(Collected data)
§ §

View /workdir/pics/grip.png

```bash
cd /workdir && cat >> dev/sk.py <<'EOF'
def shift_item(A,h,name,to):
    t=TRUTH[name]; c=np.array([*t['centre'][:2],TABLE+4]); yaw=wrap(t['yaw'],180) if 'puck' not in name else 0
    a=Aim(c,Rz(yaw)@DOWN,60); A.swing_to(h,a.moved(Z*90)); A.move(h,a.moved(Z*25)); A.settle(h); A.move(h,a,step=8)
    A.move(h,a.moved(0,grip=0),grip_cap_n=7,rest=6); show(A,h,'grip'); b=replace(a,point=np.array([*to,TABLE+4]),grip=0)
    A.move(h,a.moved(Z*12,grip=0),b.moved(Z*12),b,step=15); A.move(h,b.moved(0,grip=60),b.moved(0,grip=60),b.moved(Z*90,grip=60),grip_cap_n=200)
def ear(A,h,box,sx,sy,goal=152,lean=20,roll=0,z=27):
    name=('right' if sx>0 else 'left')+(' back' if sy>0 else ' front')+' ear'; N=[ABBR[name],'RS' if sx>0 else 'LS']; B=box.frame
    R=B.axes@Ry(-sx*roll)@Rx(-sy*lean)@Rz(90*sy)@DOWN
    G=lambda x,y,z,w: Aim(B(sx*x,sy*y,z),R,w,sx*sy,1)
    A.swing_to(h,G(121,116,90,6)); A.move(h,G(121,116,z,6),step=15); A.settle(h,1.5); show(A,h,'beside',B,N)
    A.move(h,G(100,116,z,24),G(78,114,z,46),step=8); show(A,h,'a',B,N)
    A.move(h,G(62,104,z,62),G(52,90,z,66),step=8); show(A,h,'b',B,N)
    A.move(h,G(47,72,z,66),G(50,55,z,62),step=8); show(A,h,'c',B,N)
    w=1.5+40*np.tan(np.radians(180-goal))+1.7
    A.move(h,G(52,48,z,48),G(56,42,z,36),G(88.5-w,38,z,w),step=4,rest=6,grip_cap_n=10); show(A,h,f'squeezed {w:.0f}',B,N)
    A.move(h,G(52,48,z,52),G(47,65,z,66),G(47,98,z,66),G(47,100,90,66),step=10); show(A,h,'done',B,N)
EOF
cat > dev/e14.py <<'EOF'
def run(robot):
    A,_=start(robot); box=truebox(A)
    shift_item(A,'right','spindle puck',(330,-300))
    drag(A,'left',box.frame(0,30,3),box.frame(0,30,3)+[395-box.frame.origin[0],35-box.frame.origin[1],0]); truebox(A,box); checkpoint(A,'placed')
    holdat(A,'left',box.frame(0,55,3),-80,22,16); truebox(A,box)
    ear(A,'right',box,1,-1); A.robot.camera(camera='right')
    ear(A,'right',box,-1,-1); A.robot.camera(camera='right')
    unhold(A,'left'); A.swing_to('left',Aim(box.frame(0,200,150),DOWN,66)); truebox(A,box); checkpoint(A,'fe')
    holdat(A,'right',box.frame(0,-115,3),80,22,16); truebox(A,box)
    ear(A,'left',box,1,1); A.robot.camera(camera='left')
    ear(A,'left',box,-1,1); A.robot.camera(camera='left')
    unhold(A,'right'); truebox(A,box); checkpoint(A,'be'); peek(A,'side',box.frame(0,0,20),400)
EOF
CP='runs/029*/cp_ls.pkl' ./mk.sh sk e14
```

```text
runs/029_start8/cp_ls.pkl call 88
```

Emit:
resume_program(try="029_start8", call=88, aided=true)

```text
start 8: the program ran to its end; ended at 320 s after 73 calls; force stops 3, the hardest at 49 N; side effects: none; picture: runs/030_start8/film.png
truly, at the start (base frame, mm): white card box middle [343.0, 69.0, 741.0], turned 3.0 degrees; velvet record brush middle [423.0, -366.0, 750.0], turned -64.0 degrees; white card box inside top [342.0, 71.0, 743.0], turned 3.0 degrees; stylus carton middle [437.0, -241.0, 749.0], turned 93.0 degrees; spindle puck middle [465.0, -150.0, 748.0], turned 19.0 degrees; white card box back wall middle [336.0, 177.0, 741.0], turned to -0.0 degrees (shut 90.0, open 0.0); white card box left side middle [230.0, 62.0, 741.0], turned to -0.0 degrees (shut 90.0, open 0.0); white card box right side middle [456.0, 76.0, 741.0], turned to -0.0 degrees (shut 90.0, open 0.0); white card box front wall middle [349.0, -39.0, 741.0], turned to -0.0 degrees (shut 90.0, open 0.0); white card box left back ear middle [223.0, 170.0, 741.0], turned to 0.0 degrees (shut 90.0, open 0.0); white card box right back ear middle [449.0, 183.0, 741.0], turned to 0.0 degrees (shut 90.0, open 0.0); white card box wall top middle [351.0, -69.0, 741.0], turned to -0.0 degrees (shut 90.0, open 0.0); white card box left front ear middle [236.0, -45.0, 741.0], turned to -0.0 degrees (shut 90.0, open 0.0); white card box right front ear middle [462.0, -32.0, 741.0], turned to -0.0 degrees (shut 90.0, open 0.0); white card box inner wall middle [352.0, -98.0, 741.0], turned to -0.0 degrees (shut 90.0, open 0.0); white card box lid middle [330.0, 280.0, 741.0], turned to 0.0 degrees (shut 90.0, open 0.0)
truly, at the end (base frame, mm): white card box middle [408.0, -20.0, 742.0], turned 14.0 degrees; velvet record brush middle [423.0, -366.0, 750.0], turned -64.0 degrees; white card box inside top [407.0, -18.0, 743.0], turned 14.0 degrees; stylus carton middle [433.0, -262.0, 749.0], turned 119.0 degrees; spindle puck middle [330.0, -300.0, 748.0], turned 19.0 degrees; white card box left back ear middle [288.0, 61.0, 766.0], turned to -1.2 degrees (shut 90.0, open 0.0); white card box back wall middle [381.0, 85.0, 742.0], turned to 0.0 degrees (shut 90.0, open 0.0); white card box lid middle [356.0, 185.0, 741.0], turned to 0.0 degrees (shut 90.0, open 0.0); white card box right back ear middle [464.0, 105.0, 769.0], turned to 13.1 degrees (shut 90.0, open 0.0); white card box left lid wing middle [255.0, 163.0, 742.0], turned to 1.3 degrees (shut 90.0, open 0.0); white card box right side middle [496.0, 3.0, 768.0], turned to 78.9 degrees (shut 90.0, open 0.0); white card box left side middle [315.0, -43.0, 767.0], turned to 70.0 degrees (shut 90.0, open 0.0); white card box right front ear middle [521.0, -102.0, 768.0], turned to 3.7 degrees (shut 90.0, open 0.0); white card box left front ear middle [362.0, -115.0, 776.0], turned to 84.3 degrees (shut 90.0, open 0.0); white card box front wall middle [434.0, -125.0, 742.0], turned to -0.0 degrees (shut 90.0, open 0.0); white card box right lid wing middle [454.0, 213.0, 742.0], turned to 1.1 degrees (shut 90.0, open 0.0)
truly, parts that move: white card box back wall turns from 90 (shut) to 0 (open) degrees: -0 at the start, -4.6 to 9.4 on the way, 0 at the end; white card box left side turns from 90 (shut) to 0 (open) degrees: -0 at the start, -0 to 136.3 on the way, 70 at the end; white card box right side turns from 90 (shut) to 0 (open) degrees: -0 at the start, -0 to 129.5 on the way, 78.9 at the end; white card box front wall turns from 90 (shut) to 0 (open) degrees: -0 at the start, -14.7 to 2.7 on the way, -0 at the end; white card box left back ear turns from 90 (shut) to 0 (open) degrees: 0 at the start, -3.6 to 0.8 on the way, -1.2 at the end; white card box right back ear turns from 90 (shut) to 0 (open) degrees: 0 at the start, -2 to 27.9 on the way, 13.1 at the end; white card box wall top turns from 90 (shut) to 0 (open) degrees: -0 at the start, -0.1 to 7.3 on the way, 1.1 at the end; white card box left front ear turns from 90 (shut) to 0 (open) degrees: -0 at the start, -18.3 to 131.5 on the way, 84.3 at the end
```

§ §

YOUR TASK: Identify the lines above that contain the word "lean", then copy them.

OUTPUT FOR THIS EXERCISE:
def ear(A,h,box,sx,sy,goal=152,lean=20,roll=0,z=27):
    R=B.axes@Ry(-sx*roll)@Rx(-sy*lean)@Rz(90*sy)@DOWN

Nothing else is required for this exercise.